Siguiendo esta línea argumental, en el comienzo del informe, la Directora de Desarrollo Corporativo en Red2Red se pregunta cuál es la importancia de avanzar hacia una transición justa que sea tanto para mujeres como para hombres. Al respecto, afirma que es necesario comprender el cambio climático en toda su complejidad y desde un paradigma interseccional en el cual intervienen múltiples desigualdades. Es decir, el cambio climático es, sin dudas, un fenómeno injusto. Ya que no impacta en todas las personas por igual, por el contario, afecta especialmente a los sectores más vulnerables de la población que, sin embargo, son quienes menos han contribuido a su aparición. Siguiendo este razonamiento, la autora del artículo advierte que es importante aplicar la perspectiva social al tratamiento de la respuesta ante el cambio climático, dentro de la cual, la desigualdad de género es una de las desigualdades imperantes. Sobre este punto, Velasco Gisbert  cita el diagnóstico de situación que propició el Instituto de las Mujeres para poner de manifiesto la relación entre género y cambio climático (Red2Red, 2020), en el cual se enumeran las premisas de partida que explican la mayor vulnerabilidad de las mujeres ante el cambio climático.  A saber:

  • Las mujeres tradicionalmente se han visto expuestas a discriminación por género (división sexual del trabajo, en paralelo a la asunción de la mayoría de las tareas de cuidado, brecha salarial, techo de cristal, acoso sexual, violencia machista, infrarrepresentación en órganos de poder y en espacios políticos, invisibilización, etc.) y la realidad del cambio climático no es ajena a estas discriminaciones.
  • Ellas son mayoría entre la población más pobre y quienes tienen mayor riesgo y probabilidad de sufrir las consecuencias del cambio climático. El 80% de las personas refugiadas climáticas son mujeres y ante los desastres naturales como las grandes inundaciones, y en países donde hay una significativa desigualdad de género las mujeres tienen muchas más probabilidades de morir.
  • Por tanto, las mujeres están más expuestas, pero a la vez tienen menos capacidad de respuesta, puesto que hasta ahora apenas han participado en los procesos de toma de decisiones por su menor presencia en los órganos de poder donde se planifican las medidas de mitigación y adaptación relacionadas con el clima.

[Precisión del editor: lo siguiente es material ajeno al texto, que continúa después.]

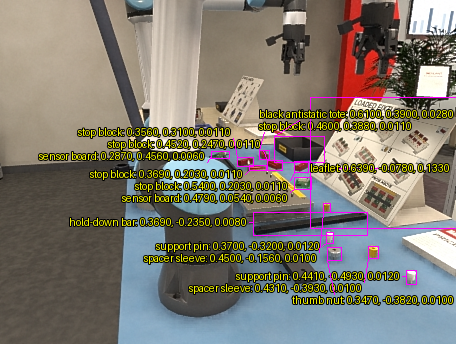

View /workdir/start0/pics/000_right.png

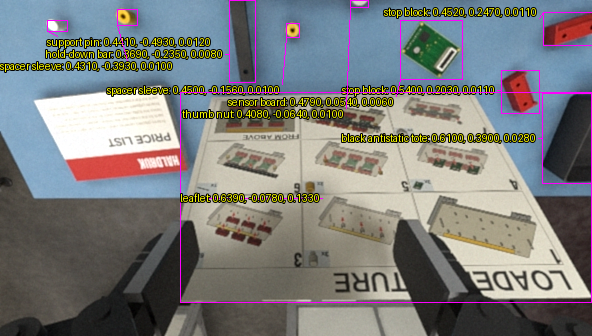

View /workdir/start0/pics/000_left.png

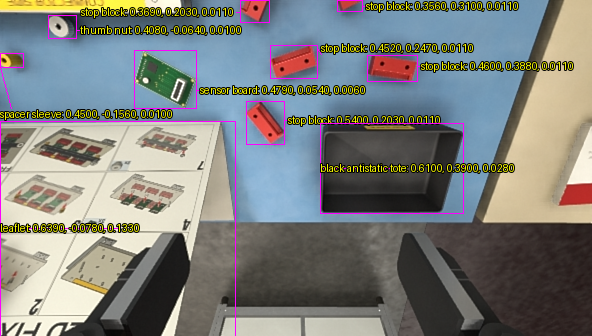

Finalmente, la experta introduce una complejidad aún mayor al análisis retomando los planteos de la perspectiva ecofeminista que vienen adoptando organizaciones del movimiento social al luchar por la justicia climática y donde la defensa de los derechos de las mujeres converge con la protección del planeta. En esta línea, el ecofeminismo abona la idea de que existe un vínculo indisociable entre crisis climática y desigualdad de género, ya que hay una histórica relación entre la subordinación de la mujer frente al hombre y la explotación del mundo natural, compartiendo ambas formas de degradación y explotación la misma causa: una lógica androcéntrica de propiedad y dominio de los hombres sobre las mujeres y la naturaleza.

Por todo lo anteriormente planteado, María Luisa Velasco Gisbert concluye que, en el afán de no dejar a nadie atrás en los procesos de transición ecológica y energética, hay que tener muy presente las diferentes necesidades y el 5 impacto diferencial que las potenciales actuaciones pueden tener en hombres y mujeres.